Bezos offers NASA a US$2 billion discount for Blue Origin moon lander

Jeff Bezos, founder of Amazon and space tourism company Blue Origin, jogs onto the Blue Origin's New Shepard rocket landing pad to pose for photos at the spaceport near Van Horn, Texas, Jul 20, 2021. (Photo: AP/Tony Gutierrez)

WASHINGTON: Blue Origin owner Jeff Bezos wrote an open letter to NASA on Monday offering a $2 billion discount to allow his company to build a moon lander.

The human landing system (HLS) contract, worth US$2.9 billion, was awarded to rival SpaceX in April, but Blue Origin and a third company Dynetics filed protests that are currently awaiting adjudication by the US Government Accountability Office.

READ: Blue Origin protests NASA's awarding of moon lander contract to SpaceX

The United States is seeking to return to the moon by 2024 under the Artemis program, using the lessons learned to prepare for a crewed Mars mission in the 2030s.

In his letter to NASA Administrator Bill Nelson, Bezos said the offer would "bridge the funding shortfall" that led to the space agency picking just one contractor, instead of two which would then compete with each other.

He added: "This offer is not a deferral, but is an outright permanent waiver."

Since losing the award, Blue Origin has been frantically lobbying to have the decision reversed, leading the Senate to pass a Bill agreeing to add US$10 billion to the human lander system.

But the legislation is still being debated in the House, and has been branded a "Bezos Bailout" by critics.

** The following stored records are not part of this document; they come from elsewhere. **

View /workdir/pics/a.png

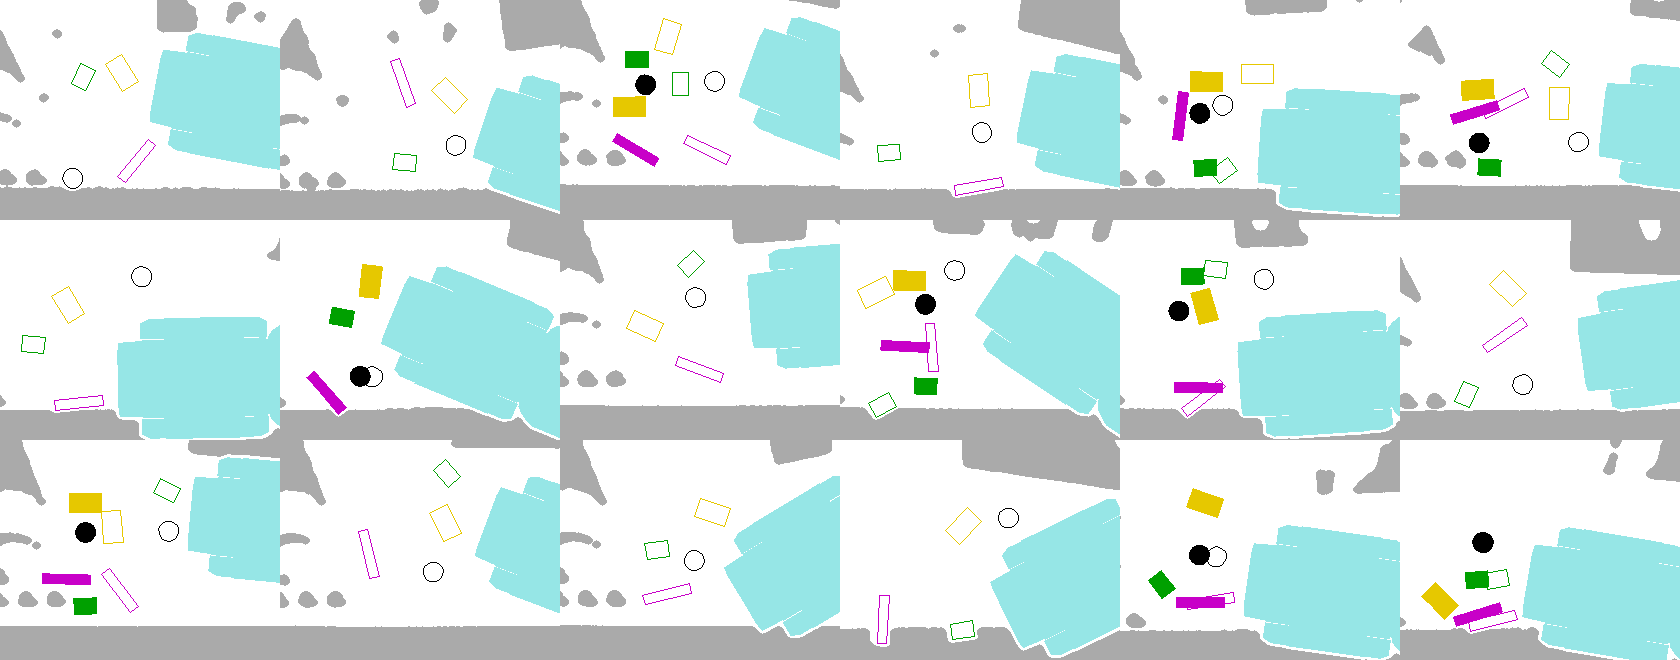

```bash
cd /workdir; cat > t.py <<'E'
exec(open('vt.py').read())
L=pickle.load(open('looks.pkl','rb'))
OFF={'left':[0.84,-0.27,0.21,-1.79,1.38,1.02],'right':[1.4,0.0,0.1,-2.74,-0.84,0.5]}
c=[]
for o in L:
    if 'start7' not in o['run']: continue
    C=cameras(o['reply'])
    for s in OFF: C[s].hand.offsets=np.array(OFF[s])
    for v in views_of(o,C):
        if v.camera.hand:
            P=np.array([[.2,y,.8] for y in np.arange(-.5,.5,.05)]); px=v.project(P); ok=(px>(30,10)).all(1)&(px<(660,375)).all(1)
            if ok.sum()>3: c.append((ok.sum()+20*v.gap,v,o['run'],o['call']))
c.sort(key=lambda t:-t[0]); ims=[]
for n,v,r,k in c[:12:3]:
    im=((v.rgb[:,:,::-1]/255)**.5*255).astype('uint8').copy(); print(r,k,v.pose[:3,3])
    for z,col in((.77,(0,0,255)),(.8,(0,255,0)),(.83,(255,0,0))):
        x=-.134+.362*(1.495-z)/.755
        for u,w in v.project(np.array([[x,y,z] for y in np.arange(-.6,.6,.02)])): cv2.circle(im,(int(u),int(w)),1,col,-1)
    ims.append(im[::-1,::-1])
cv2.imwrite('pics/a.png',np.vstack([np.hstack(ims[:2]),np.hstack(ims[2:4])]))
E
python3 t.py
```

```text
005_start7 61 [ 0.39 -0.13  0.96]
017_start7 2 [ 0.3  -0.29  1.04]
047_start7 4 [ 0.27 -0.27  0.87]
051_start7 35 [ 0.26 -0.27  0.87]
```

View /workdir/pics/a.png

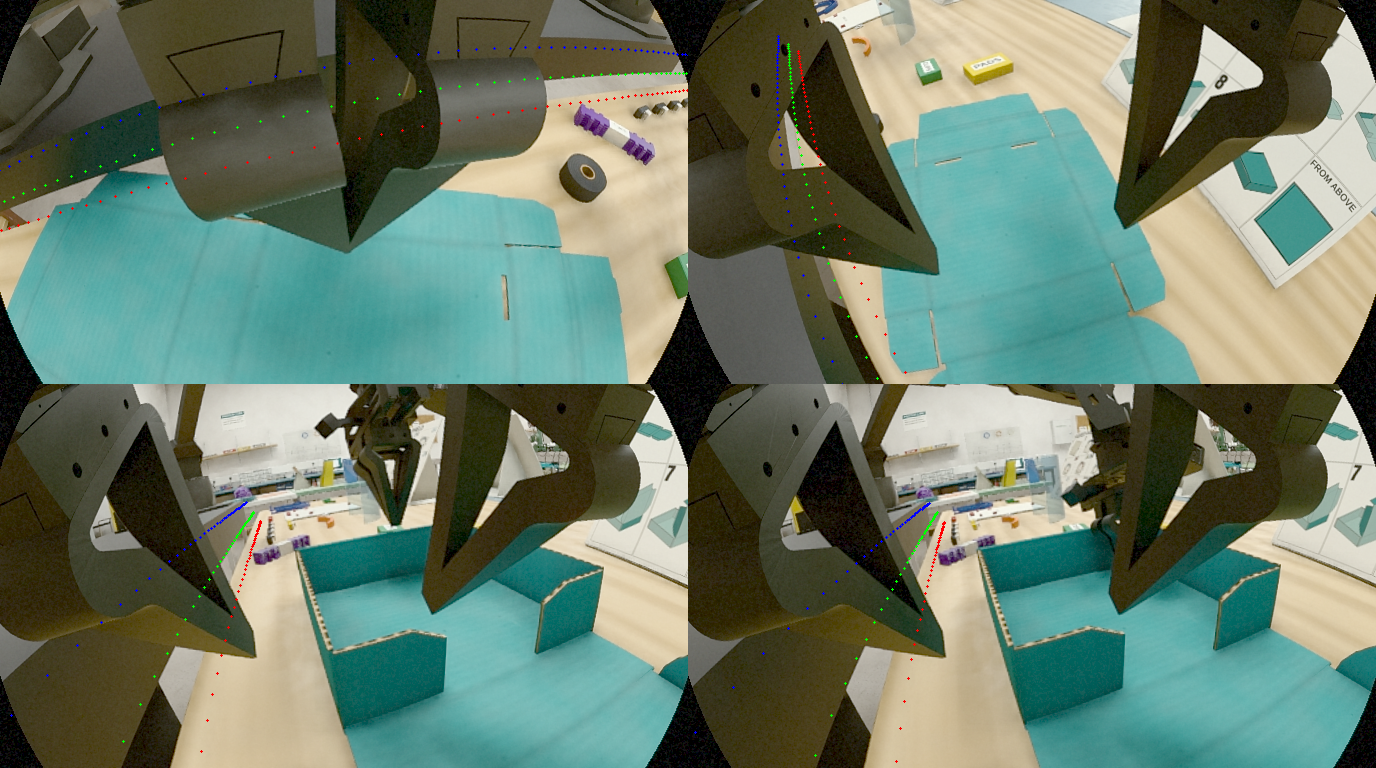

READ: After conquering Earth, Bezos completes new mission in space

Bezos wrote that an advantage of Blue Origin's Blue Moon lander was its use of liquid hydrogen for fuel, which can be mined from lunar ice in line with NASA's plans to use the moon to refuel rockets for operations deeper into the solar system.

He added that the company would test its lander in orbit around the Earth at its own cost.

"We stand ready to help NASA moderate its technical risks and solve its budgetary constraints and put the Artemis Program back on a more competitive, credible, and sustainable path," Bezos concluded.

It is unclear whether Bezos' last-minute intervention will sway the outcome of the award.